"The communists disdain to conceal their views and aims. They openly declare that their ends can be obtained only by the forcible overthrow of all existing social conditions. Let the ruling class tremble at a communist revolution. The proletarians have nothing to lose but their chains, they have a world to win. Workingmen of all countries, unite."
This was the language and the spirit of the times. The "Manifesto" was published only a few days before the February revolution of 1848. For a moment the ruling class did tremble; but the ill-timed uprisings were promptly suppressed and the days of reaction set in.
Soon the workingmen of different countries were busy with the stupendous development of industry which followed in the wake of the wars and revolutions that had harassed the Continent for over fifty years. The revival of industry brought a renewal of international trade. This was followed by a wider exchange of views and greater international intimacy. In 1862 the first International Exposition was held.
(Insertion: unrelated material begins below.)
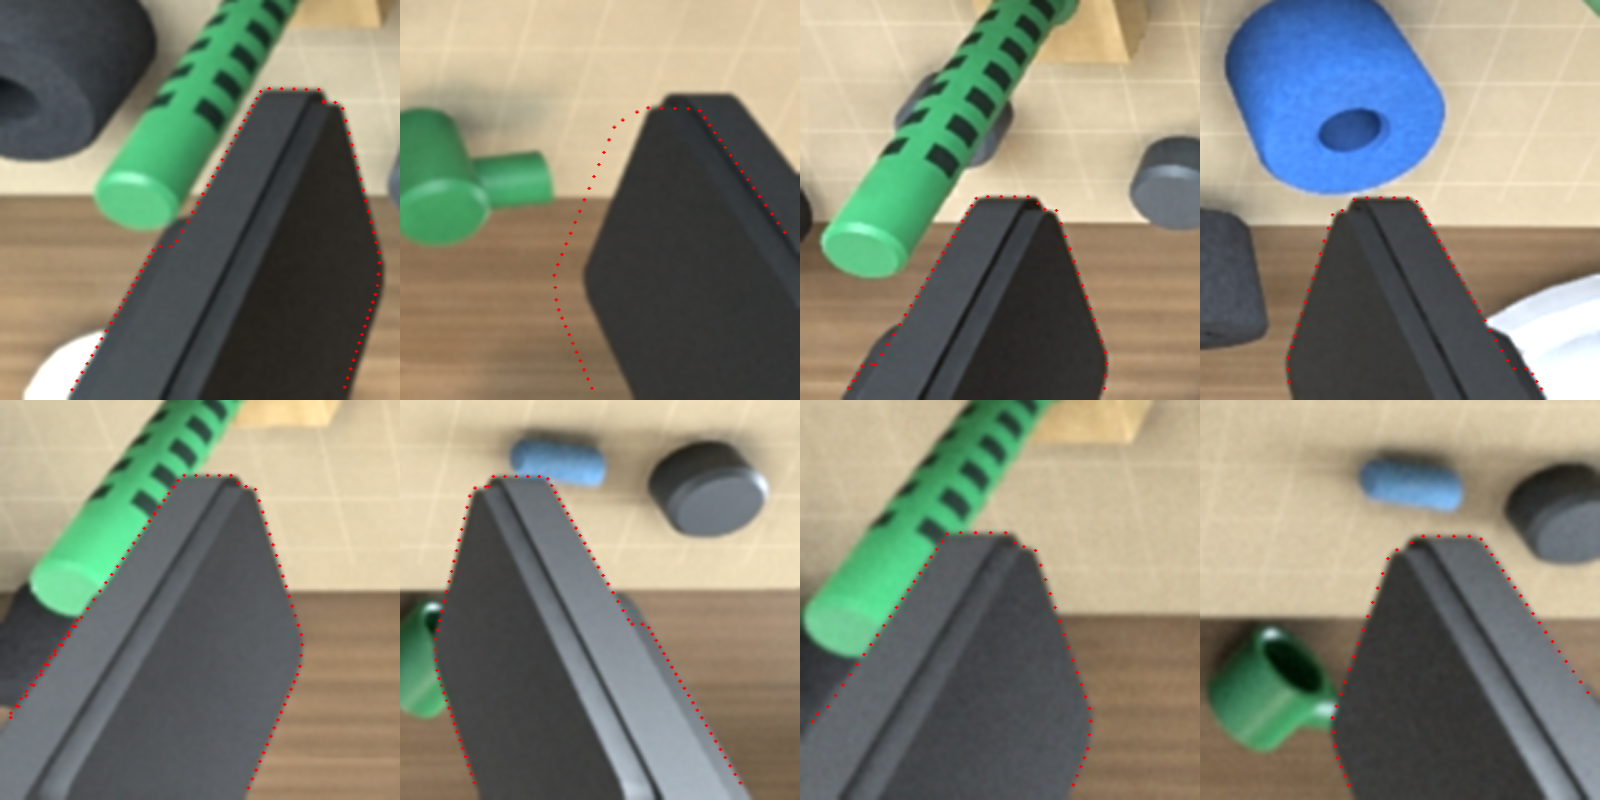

Before we proceed with the development of the "Old International," as it is now called, let us notice three points about the "Manifesto." First, it was not called the "Socialist Manifesto," although adopted by Socialists the world over. Engels, in his preface of 1888, tells us why. "When it was written we could not have called it a Socialist Manifesto. By Socialist, in 1847, were understood, on the one hand, the adherents of the various Utopian systems; Owenites in England, Fourierists in France, both of them already reduced to the position of mere sects, and gradually dying out; on the other hand, the most multifarious social quacks who, by all manner of tinkering, professed to redress, without any danger to capital and profit, all sorts of social grievances; in both cases men outside the working-class movement, and looking rather to the 'educated' classes for support. Whatever portion of the working class had become convinced of the insufficiency of mere political revolutions, and had proclaimed the necessity of a total social change, that portion then called itself communist. It was a crude, rough-hewn, purely instinctive sort of communism; still it touched the cardinal point and was powerful enough amongst the working class to produce the utopian communism in France of Cabet, and in Germany of Weitling. This Socialism was, in 1847, a middle-class movement; communism a working-class movement. Socialism was, on the Continent at least, 'respectable'; communism was the very opposite."
It would be interesting to know how Engels would define Socialism to-day.
Second, it is important for us to know that the "Manifesto" recognized the necessity of using the government as the instrument for achieving the new society. "The immediate aim of the communists," it recites, "is the conquest of political power by the proletariat"; to "labor everywhere for the union and agreement of the democratic parties of all countries."
The governmental organization of the communists' state was to be democratic.
Thirdly, a provisional program of such a politico-socio-democratic party is suggested in the "Manifesto." Its principal points are:
"1. Abolition of property in land and application of all rents of land to public purposes.
"2. A heavy progressive or graduated income tax.